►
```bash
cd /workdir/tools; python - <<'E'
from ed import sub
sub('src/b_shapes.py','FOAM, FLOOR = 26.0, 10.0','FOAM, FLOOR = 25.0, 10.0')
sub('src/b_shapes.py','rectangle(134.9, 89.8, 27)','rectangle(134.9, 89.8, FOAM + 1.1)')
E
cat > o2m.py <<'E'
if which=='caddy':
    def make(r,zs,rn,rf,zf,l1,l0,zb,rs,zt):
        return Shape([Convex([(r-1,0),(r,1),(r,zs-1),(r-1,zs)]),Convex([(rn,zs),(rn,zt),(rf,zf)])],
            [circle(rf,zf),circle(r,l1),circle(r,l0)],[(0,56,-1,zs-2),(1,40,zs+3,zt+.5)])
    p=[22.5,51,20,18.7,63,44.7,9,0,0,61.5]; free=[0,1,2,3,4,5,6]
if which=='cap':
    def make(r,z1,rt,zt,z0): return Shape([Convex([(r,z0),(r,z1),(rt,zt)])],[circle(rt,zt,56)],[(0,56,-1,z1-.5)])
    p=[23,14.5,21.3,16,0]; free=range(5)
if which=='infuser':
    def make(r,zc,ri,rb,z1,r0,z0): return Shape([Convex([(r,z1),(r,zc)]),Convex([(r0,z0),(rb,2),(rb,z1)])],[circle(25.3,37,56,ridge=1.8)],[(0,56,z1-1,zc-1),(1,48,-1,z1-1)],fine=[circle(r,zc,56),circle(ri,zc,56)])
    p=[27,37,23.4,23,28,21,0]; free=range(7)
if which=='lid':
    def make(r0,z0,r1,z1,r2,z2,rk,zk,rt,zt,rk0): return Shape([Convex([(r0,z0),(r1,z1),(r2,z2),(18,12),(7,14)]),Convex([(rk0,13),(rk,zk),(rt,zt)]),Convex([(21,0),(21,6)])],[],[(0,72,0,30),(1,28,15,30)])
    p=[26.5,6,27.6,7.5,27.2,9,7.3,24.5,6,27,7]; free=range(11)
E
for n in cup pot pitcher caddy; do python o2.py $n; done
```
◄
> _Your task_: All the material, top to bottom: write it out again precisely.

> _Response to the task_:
```bash
cd /workdir/tools; python - <<'E'
from ed import sub
sub('src/b_shapes.py','FOAM, FLOOR = 26.0, 10.0','FOAM, FLOOR = 25.0, 10.0')
sub('src/b_shapes.py','rectangle(134.9, 89.8, 27)','rectangle(134.9, 89.8, FOAM + 1.1)')
E
cat > o2m.py <<'E'
if which=='caddy':
    def make(r,zs,rn,rf,zf,l1,l0,zb,rs,zt):
        return Shape([Convex([(r-1,0),(r,1),(r,zs-1),(r-1,zs)]),Convex([(rn,zs),(rn,zt),(rf,zf)])],
            [circle(rf,zf),circle(r,l1),circle(r,l0)],[(0,56,-1,zs-2),(1,40,zs+3,zt+.5)])
    p=[22.5,51,20,18.7,63,44.7,9,0,0,61.5]; free=[0,1,2,3,4,5,6]
if which=='cap':
    def make(r,z1,rt,zt,z0): return Shape([Convex([(r,z0),(r,z1),(rt,zt)])],[circle(rt,zt,56)],[(0,56,-1,z1-.5)])
    p=[23,14.5,21.3,16,0]; free=range(5)
if which=='infuser':
    def make(r,zc,ri,rb,z1,r0,z0): return Shape([Convex([(r,z1),(r,zc)]),Convex([(r0,z0),(rb,2),(rb,z1)])],[circle(25.3,37,56,ridge=1.8)],[(0,56,z1-1,zc-1),(1,48,-1,z1-1)],fine=[circle(r,zc,56),circle(ri,zc,56)])
    p=[27,37,23.4,23,28,21,0]; free=range(7)
if which=='lid':
    def make(r0,z0,r1,z1,r2,z2,rk,zk,rt,zt,rk0): return Shape([Convex([(r0,z0),(r1,z1),(r2,z2),(18,12),(7,14)]),Convex([(rk0,13),(rk,zk),(rt,zt)]),Convex([(21,0),(21,6)])],[],[(0,72,0,30),(1,28,15,30)])
    p=[26.5,6,27.6,7.5,27.2,9,7.3,24.5,6,27,7]; free=range(11)
E
for n in cup pot pitcher caddy; do python o2.py $n; done
```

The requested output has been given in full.